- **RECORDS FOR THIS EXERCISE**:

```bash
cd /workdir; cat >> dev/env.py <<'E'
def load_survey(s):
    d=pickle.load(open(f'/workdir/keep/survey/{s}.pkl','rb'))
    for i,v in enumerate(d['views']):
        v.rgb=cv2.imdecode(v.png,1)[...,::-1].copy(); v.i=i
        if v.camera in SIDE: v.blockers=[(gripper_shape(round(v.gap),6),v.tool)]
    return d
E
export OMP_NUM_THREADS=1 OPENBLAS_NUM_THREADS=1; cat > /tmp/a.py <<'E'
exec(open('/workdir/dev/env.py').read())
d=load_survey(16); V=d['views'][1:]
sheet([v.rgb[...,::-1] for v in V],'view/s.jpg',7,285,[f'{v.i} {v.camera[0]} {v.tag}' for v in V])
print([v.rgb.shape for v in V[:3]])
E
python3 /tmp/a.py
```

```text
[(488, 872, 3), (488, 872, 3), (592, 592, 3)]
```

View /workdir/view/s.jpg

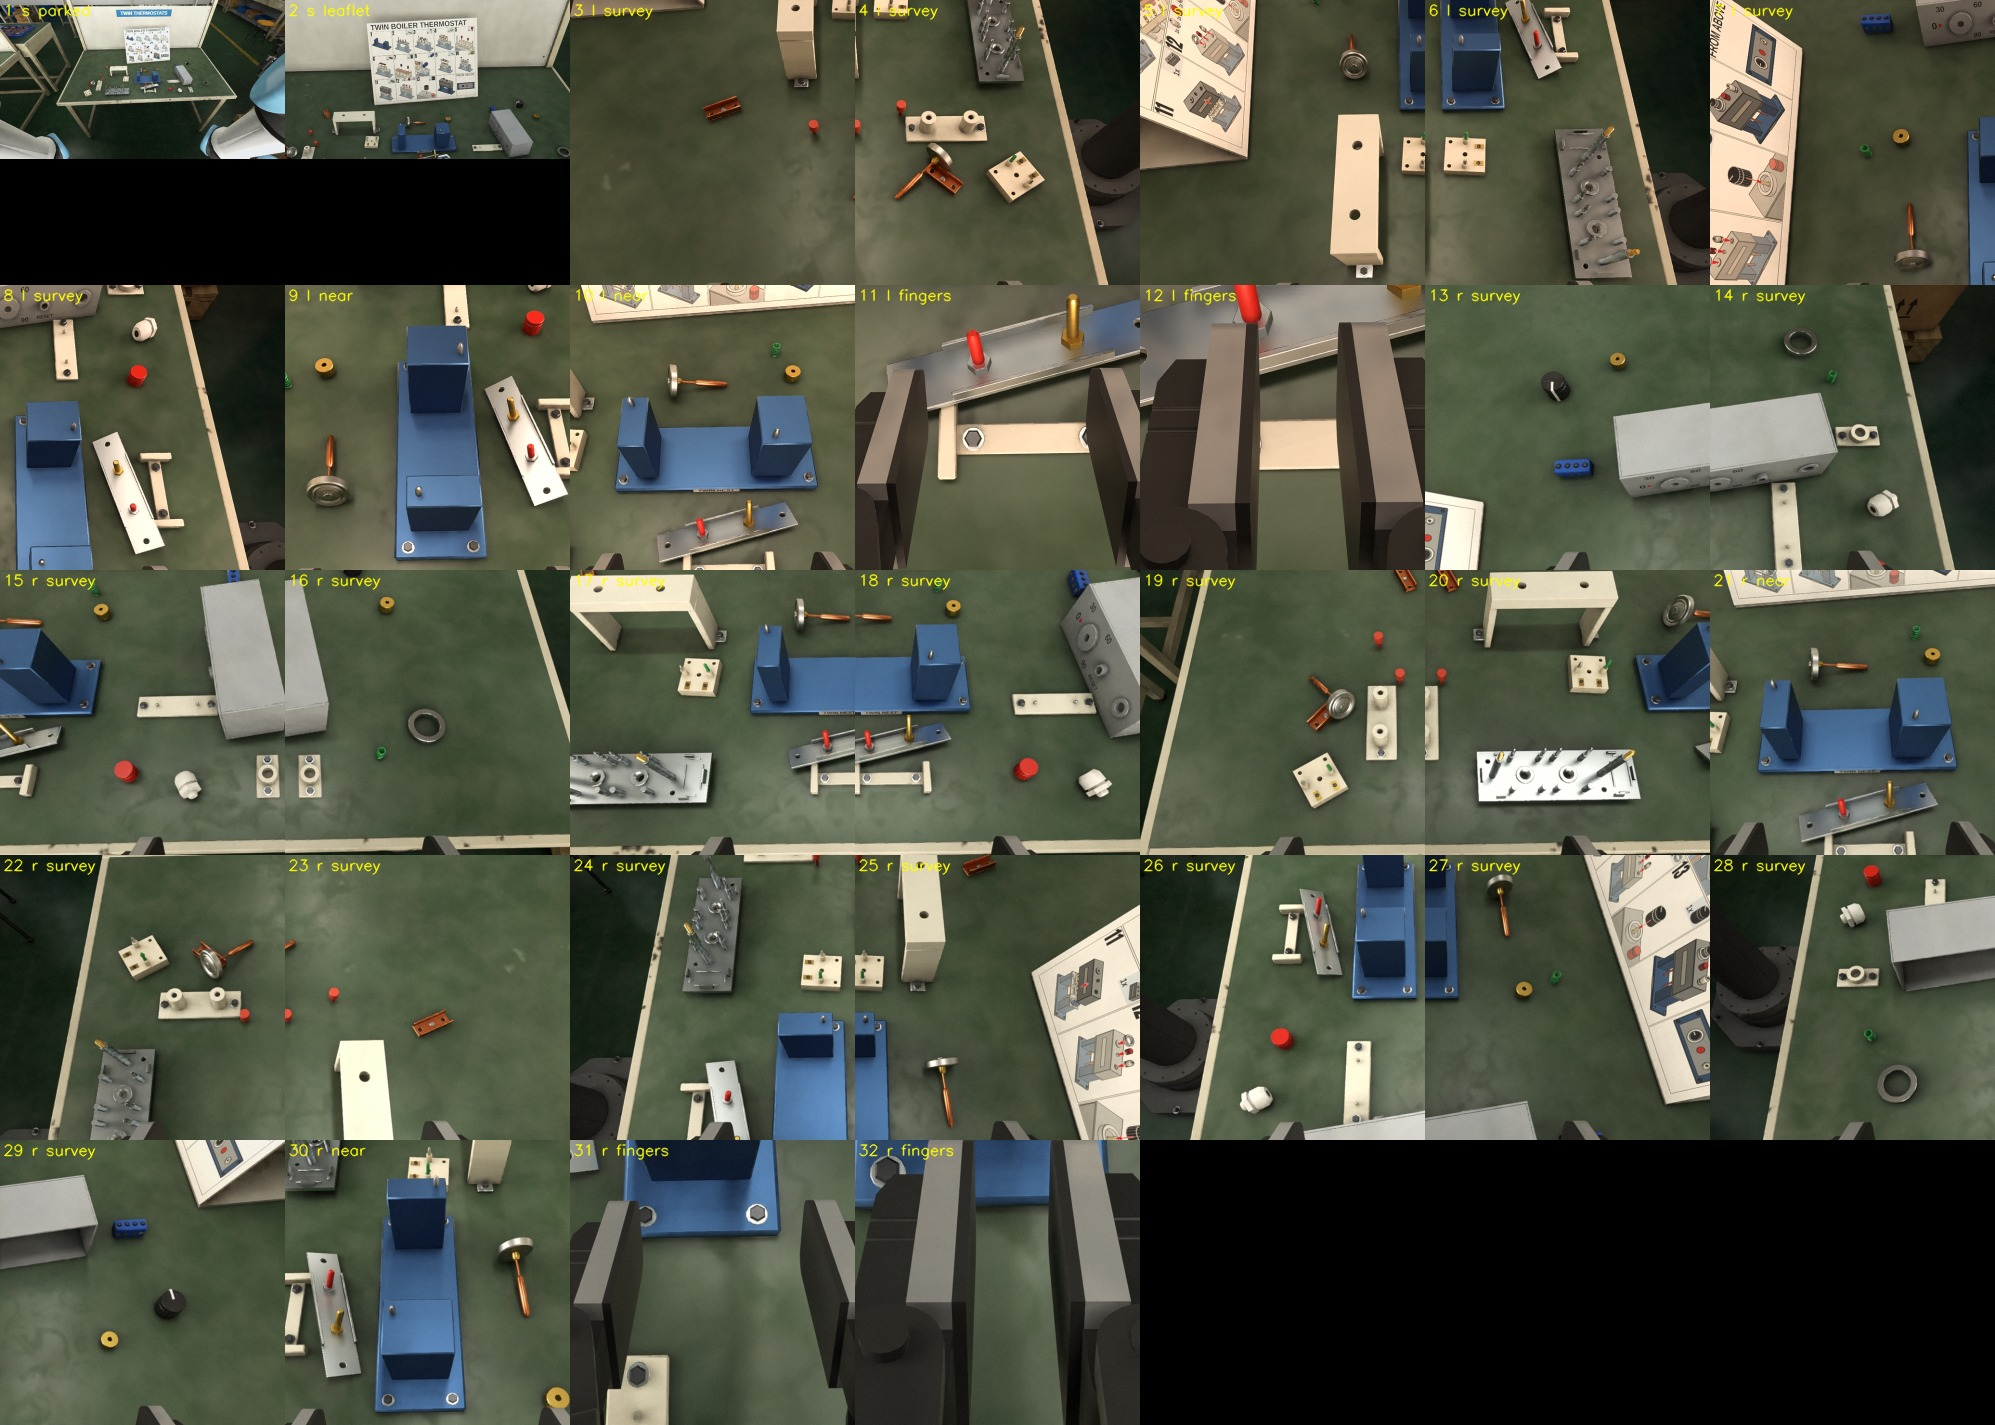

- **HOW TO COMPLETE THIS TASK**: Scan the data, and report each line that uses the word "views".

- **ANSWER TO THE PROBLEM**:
    for i,v in enumerate(d['views']):
d=load_survey(16); V=d['views'][1:]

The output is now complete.